18 December 2014

Soft Skills

Making software is a profoundly human activity. Successfully produced software is made:
  • by teams.
  • for people to use.
Interpersonal communication and mindset are increasingly important for developers.

An overlooked lesson from the Agile movement is:
Producing software products doesn't need or require projects or managers. Successfully produced software is laser-focused on People, Products, and Teams.
Another overlooked lesson is the growing demand for a mental shift. Successfully producing teams have adopted:
A state-of-mind over a set of PMO rules.
Producing software is a creative act more than a prescriptive act.

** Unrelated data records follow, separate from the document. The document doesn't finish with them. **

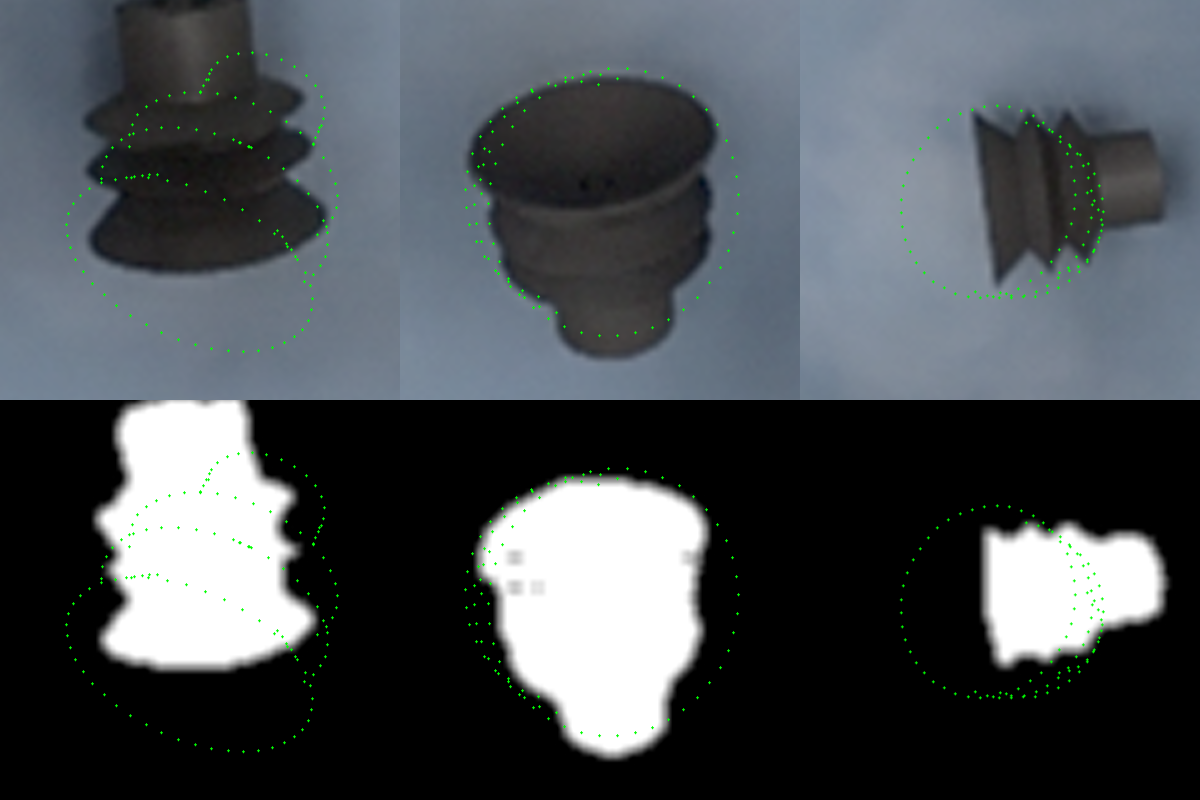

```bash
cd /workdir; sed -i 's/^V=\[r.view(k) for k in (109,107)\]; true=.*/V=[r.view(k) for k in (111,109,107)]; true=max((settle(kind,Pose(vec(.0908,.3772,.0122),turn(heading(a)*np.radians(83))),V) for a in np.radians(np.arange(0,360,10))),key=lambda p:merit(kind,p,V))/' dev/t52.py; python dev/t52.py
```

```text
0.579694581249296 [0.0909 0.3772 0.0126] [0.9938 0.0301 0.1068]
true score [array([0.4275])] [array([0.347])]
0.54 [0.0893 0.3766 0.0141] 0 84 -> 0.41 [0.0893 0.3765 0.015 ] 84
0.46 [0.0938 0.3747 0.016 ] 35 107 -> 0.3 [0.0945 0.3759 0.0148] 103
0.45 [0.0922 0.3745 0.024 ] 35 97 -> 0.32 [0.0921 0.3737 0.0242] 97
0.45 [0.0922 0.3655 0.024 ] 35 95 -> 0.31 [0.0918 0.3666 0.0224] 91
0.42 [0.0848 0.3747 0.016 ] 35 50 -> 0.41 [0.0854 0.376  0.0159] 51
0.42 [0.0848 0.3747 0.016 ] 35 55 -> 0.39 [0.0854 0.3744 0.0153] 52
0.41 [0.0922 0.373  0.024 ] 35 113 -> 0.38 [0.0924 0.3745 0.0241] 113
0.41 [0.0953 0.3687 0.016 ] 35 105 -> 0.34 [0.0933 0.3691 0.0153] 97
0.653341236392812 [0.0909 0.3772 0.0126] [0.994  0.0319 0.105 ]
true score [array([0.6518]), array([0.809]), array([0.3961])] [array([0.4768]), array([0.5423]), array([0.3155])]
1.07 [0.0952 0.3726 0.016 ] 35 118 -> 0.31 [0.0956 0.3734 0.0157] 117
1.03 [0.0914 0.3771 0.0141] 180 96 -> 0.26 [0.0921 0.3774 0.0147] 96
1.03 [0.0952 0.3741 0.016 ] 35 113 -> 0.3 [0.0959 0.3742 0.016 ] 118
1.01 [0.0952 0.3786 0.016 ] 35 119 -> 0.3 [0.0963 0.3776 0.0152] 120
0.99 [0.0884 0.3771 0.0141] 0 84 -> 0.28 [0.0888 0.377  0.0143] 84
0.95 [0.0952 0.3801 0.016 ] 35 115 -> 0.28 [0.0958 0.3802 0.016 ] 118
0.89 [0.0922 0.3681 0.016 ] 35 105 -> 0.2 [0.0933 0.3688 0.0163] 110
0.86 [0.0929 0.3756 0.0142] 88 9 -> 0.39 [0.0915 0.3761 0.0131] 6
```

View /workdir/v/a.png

Often developers must discover the right balance between generative thinking and evaluative thinking:
  • What could the product do? and
  • What should the product do?
We have learned that good things happen when we make a pact to:
Discover & adapt, rather than robotically design & implement.
Humility trumps ego. Make a practice of approaching your teammates and products with Beginner's Mind. Everyone aspires to mastery, but no one becomes the expert.

Practice listening.
"We have two ears and one mouth so that we can listen twice as much as we speak."
Epictetus
Practice being a good teammate. Introspection helps. Ask how-can-I questions.
Ask How can I:
  • be more helpful?
  • become a better teacher?
  • become unflappable?
  • become non-judgmental?
  • make people laugh?

“There is nothing noble in being superior to your fellow man; true nobility is being superior to your former self.”